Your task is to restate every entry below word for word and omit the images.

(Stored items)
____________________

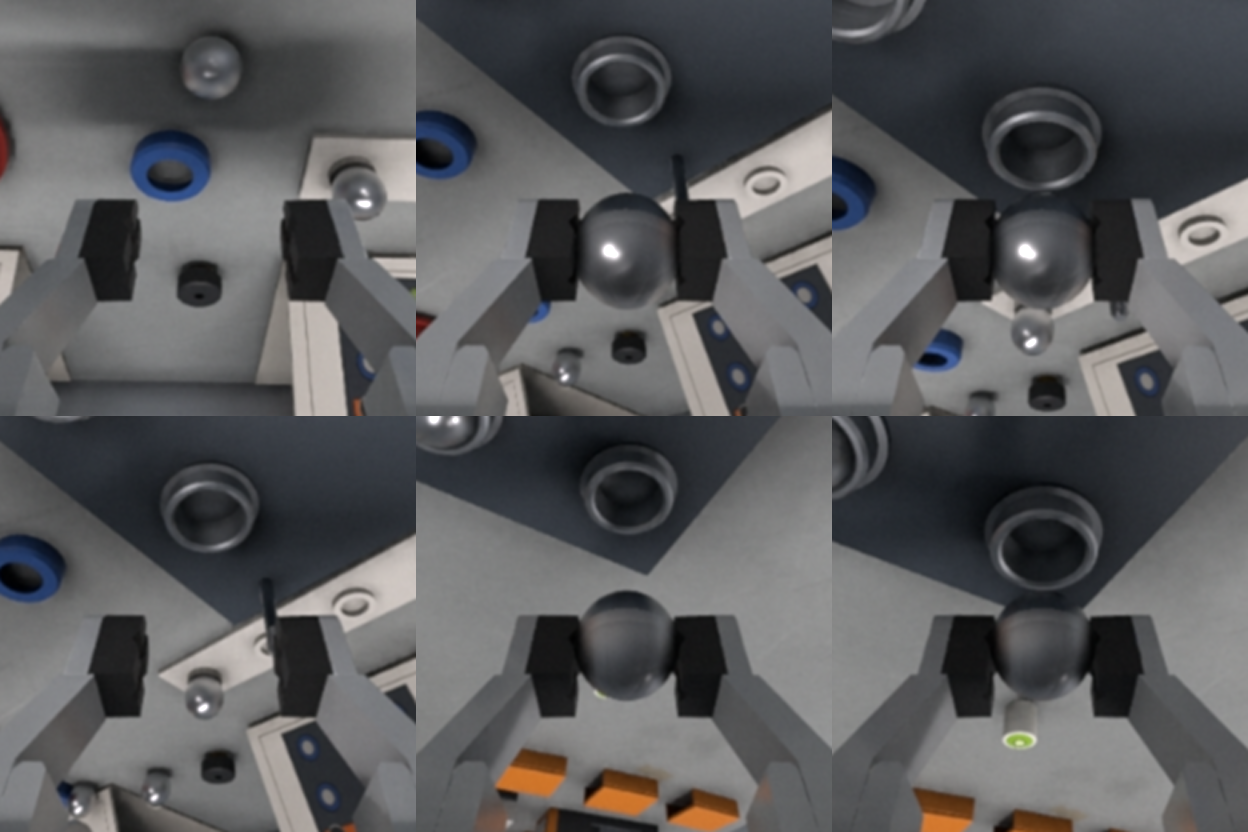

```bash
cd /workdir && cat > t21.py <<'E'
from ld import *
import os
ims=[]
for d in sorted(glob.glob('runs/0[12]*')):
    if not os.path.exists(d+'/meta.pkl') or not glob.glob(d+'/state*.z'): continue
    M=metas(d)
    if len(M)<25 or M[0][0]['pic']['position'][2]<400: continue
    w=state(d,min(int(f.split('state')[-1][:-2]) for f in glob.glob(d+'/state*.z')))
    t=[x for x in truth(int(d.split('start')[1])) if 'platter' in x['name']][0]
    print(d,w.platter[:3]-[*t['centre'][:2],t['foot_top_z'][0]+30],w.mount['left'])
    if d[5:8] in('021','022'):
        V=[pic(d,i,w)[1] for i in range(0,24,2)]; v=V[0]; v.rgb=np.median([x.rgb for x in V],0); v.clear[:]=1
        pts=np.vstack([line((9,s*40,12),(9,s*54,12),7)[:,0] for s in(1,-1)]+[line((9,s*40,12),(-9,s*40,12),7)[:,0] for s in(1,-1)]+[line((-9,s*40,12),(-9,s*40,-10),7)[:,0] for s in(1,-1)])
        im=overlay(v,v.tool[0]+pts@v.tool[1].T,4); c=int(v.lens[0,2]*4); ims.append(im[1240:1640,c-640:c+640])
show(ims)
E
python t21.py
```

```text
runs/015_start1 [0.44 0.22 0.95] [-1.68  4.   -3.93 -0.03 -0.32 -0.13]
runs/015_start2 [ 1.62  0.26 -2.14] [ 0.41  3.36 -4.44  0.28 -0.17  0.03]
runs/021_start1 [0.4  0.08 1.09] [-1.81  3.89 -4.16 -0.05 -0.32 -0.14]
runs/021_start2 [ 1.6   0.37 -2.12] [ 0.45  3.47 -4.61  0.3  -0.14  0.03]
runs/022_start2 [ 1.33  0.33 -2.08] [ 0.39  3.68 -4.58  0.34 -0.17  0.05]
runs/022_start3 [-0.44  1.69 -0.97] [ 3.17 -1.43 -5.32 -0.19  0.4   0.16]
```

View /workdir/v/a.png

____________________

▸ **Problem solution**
```bash
cd /workdir && cat > t21.py <<'E'
from ld import *
import os
ims=[]
for d in sorted(glob.glob('runs/0[12]*')):
    if not os.path.exists(d+'/meta.pkl') or not glob.glob(d+'/state*.z'): continue
    M=metas(d)
    if len(M)<25 or M[0][0]['pic']['position'][2]<400: continue
    w=state(d,min(int(f.split('state')[-1][:-2]) for f in glob.glob(d+'/state*.z')))
    t=[x for x in truth(int(d.split('start')[1])) if 'platter' in x['name']][0]
    print(d,w.platter[:3]-[*t['centre'][:2],t['foot_top_z'][0]+30],w.mount['left'])
    if d[5:8] in('021','022'):
        V=[pic(d,i,w)[1] for i in range(0,24,2)]; v=V[0]; v.rgb=np.median([x.rgb for x in V],0); v.clear[:]=1
        pts=np.vstack([line((9,s*40,12),(9,s*54,12),7)[:,0] for s in(1,-1)]+[line((9,s*40,12),(-9,s*40,12),7)[:,0] for s in(1,-1)]+[line((-9,s*40,12),(-9,s*40,-10),7)[:,0] for s in(1,-1)])
        im=overlay(v,v.tool[0]+pts@v.tool[1].T,4); c=int(v.lens[0,2]*4); ims.append(im[1240:1640,c-640:c+640])
show(ims)
E
python t21.py
```

```text
runs/015_start1 [0.44 0.22 0.95] [-1.68  4.   -3.93 -0.03 -0.32 -0.13]
runs/015_start2 [ 1.62  0.26 -2.14] [ 0.41  3.36 -4.44  0.28 -0.17  0.03]
runs/021_start1 [0.4  0.08 1.09] [-1.81  3.89 -4.16 -0.05 -0.32 -0.14]
runs/021_start2 [ 1.6   0.37 -2.12] [ 0.45  3.47 -4.61  0.3  -0.14  0.03]
runs/022_start2 [ 1.33  0.33 -2.08] [ 0.39  3.68 -4.58  0.34 -0.17  0.05]
runs/022_start3 [-0.44  1.69 -0.97] [ 3.17 -1.43 -5.32 -0.19  0.4   0.16]
```

View /workdir/v/a.png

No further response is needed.